文正元年(1466)十二月二十六日,畠山义就率军上京,在京都北部的千本释迦堂(大报恩寺)布阵。义就的背后,是山名宗全与斯波义廉。畠山政长为与义就对抗,在宅邸四围构筑箭楼,与赤松政则、六角政高一同据守。此外细川胜元和京极持清也支援政长。(《大乘院寺社杂事记》《经觉私要钞》)

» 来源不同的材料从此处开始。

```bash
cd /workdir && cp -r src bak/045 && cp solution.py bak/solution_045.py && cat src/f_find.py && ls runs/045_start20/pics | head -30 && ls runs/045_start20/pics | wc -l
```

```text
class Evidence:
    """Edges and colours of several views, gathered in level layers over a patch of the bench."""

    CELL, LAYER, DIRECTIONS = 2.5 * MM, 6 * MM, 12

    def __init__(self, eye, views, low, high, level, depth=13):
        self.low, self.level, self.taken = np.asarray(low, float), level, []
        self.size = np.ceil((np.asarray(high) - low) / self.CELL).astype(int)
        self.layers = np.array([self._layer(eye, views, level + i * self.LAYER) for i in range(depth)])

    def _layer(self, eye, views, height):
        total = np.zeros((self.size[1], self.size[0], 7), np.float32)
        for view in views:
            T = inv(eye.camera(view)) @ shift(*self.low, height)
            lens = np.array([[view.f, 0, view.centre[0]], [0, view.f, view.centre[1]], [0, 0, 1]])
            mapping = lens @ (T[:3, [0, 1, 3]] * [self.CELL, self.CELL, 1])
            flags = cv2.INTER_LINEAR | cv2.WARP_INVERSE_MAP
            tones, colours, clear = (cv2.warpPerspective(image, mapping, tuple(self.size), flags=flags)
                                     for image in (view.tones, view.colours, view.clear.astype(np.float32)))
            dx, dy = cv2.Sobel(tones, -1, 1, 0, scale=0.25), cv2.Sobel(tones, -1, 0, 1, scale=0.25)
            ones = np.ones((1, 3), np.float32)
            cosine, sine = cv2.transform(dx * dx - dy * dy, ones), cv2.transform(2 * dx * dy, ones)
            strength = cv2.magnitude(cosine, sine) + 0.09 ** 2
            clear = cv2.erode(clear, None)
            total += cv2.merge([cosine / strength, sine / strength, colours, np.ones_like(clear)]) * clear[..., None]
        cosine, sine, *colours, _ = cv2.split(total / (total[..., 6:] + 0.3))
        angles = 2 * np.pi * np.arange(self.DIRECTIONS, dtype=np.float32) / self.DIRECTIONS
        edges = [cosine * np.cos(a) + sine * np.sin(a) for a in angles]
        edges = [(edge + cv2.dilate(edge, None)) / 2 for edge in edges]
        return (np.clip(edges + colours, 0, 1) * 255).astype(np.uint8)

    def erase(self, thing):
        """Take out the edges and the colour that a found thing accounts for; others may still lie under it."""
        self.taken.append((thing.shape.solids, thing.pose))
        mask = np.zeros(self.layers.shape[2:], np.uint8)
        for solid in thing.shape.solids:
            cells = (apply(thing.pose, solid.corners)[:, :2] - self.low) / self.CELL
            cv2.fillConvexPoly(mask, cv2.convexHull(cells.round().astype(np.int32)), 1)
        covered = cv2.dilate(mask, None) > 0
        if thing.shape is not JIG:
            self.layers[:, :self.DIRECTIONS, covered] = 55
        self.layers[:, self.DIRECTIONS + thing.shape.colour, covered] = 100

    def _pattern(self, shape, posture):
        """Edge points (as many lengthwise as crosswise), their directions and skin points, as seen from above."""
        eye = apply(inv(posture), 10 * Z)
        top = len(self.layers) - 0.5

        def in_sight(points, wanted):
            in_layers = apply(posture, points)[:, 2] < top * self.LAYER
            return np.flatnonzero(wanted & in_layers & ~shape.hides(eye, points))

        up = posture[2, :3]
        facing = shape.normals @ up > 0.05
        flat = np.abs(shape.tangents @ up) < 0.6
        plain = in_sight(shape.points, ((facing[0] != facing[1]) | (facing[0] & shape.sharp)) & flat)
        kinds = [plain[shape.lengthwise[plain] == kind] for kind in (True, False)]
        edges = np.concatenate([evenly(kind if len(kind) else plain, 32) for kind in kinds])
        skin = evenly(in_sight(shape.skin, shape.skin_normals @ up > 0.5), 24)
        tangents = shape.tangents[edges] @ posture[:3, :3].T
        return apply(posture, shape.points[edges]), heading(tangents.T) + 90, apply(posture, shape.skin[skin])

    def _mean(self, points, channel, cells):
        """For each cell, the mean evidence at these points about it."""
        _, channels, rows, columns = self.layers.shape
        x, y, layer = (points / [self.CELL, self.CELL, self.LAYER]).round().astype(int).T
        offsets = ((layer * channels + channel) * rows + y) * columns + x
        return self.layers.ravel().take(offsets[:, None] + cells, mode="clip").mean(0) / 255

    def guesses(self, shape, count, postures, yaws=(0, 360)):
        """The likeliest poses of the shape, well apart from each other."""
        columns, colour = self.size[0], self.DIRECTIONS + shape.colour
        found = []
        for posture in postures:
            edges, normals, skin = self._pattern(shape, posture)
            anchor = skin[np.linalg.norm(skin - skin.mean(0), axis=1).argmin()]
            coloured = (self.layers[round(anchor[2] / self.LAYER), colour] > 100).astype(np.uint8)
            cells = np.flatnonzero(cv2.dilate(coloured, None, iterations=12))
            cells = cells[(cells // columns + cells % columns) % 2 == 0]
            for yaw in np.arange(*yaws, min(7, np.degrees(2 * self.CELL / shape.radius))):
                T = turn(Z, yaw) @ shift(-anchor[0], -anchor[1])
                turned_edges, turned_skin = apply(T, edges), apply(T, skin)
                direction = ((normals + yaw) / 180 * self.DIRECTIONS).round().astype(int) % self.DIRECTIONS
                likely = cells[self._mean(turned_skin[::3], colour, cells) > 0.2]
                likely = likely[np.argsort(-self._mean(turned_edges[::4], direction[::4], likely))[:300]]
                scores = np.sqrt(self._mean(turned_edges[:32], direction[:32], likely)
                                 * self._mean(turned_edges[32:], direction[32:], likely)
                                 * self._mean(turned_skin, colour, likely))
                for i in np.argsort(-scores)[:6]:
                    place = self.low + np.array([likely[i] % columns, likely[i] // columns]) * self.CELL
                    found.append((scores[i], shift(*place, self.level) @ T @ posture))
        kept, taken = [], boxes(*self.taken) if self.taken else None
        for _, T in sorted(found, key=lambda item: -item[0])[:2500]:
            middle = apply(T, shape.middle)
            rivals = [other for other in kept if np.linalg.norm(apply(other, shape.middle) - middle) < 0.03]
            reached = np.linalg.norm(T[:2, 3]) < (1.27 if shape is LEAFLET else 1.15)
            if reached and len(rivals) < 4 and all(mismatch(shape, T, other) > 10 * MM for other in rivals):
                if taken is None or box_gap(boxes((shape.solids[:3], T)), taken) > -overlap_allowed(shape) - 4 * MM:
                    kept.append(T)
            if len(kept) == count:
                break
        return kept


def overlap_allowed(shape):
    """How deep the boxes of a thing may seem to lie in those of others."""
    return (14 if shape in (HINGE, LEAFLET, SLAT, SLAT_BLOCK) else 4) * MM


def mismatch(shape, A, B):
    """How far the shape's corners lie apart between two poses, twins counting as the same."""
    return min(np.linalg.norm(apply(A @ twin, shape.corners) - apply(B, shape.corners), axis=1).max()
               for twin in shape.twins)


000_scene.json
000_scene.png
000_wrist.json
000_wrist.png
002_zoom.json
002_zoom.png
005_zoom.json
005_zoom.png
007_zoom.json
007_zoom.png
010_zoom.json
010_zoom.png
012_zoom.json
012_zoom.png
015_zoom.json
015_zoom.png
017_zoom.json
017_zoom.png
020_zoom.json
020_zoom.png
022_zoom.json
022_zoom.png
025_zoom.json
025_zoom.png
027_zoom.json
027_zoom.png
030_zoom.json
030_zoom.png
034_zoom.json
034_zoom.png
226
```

将军足利义政对畠山义就擅自上京十分愤怒,遂支持畠山政长。文正二年正月初一,管领畠山政长前往将军御所(花之御所),向足利义政进献了垸饭。所谓进献垸饭,就是家臣为主君进献膳食,招待主君的仪式。每年初一,室町幕府首席家臣,即管领会为将军安排垸饭。政长负责垸饭事宜,意味着足利义政对畠山政长的信任。但是,因为要对畠山义就一方的活动保持警戒,畠山政长与细川胜元军沿路设置了警卫。(《后法兴院记》)
然而正月初二,足利义政中止了前去畠山政长宅邸的“御成”,在将军御所与畠山义就会面。(《斋藤亲基日记》)所谓御成,是对贵人外出的尊称,在室町时代主要指将军的外出。
应仁时期京都的上京区域。引自今谷明《日本的历史》卷9《日本国王和土民》,一部分有修改
每年正月初二,将军驾临管领宅邸接受宴会招待,这是幕府的固定活动,被称作“御成始”。对畠山政长而言,迎接将军驾临是昭示自己与将军亲密关系的绝佳机会,如此突然中止,对政长实在是很大的打击。寻尊对此大吃一惊,觉得足利义政“扶持双方”(向政长和义就双方都示好),实在是无节操。(《大乘院寺社杂事记》)
正月五日这一天,是每年将军拜访畠山宅邸的日子。然而足利义政却没有去畠山政长那里,而是去了畠山义就处。因为畠山宅邸处于政长的控制之下,义就借用山名宗全的宅邸迎接了足利义政。(《后法兴院记》《斋藤亲基日记》)足利义视与各大名也随行而往,没有一同前去的只有畠山政长、细川胜元和京极持清而已。(《大乘院寺社杂事记》)
六日,足利义政罢免畠山政长的管领职位,命令他将宅邸让给义就。(《大乘院寺社杂事记》《斋藤亲基日记》)并且,成身院光宣在知晓政长的不利形势之后,率部从奈良上京。(《经觉私要钞》)但到了八日,斯波义廉被任命为管领,十一日新管领斯波义廉走马上任。(《后法兴院记》《大乘院寺社杂事记》《经觉私要钞》)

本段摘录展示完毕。